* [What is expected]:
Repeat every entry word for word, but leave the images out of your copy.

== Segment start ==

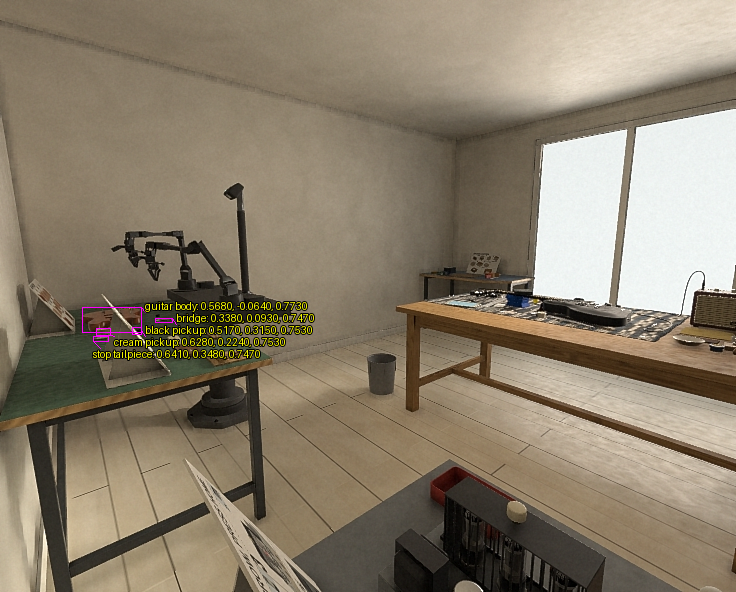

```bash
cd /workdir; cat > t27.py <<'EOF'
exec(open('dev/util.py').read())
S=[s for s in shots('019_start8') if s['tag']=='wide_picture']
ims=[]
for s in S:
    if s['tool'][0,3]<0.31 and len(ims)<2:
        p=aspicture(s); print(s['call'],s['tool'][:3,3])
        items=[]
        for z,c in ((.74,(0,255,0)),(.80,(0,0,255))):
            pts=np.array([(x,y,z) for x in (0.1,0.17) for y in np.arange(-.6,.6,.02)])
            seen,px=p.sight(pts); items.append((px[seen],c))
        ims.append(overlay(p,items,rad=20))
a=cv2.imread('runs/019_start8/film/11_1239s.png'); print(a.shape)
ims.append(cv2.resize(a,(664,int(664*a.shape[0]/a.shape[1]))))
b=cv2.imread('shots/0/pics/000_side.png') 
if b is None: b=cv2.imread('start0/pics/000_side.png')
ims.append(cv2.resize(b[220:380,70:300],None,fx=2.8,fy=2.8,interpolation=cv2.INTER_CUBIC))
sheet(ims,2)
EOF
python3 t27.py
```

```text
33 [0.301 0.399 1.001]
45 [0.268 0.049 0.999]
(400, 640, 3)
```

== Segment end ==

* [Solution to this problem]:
```bash
cd /workdir; cat > t27.py <<'EOF'
exec(open('dev/util.py').read())
S=[s for s in shots('019_start8') if s['tag']=='wide_picture']
ims=[]
for s in S:
    if s['tool'][0,3]<0.31 and len(ims)<2:
        p=aspicture(s); print(s['call'],s['tool'][:3,3])
        items=[]
        for z,c in ((.74,(0,255,0)),(.80,(0,0,255))):
            pts=np.array([(x,y,z) for x in (0.1,0.17) for y in np.arange(-.6,.6,.02)])
            seen,px=p.sight(pts); items.append((px[seen],c))
        ims.append(overlay(p,items,rad=20))
a=cv2.imread('runs/019_start8/film/11_1239s.png'); print(a.shape)
ims.append(cv2.resize(a,(664,int(664*a.shape[0]/a.shape[1]))))
b=cv2.imread('shots/0/pics/000_side.png') 
if b is None: b=cv2.imread('start0/pics/000_side.png')
ims.append(cv2.resize(b[220:380,70:300],None,fx=2.8,fy=2.8,interpolation=cv2.INTER_CUBIC))
sheet(ims,2)
EOF
python3 t27.py
```

```text
33 [0.301 0.399 1.001]
45 [0.268 0.049 0.999]
(400, 640, 3)
```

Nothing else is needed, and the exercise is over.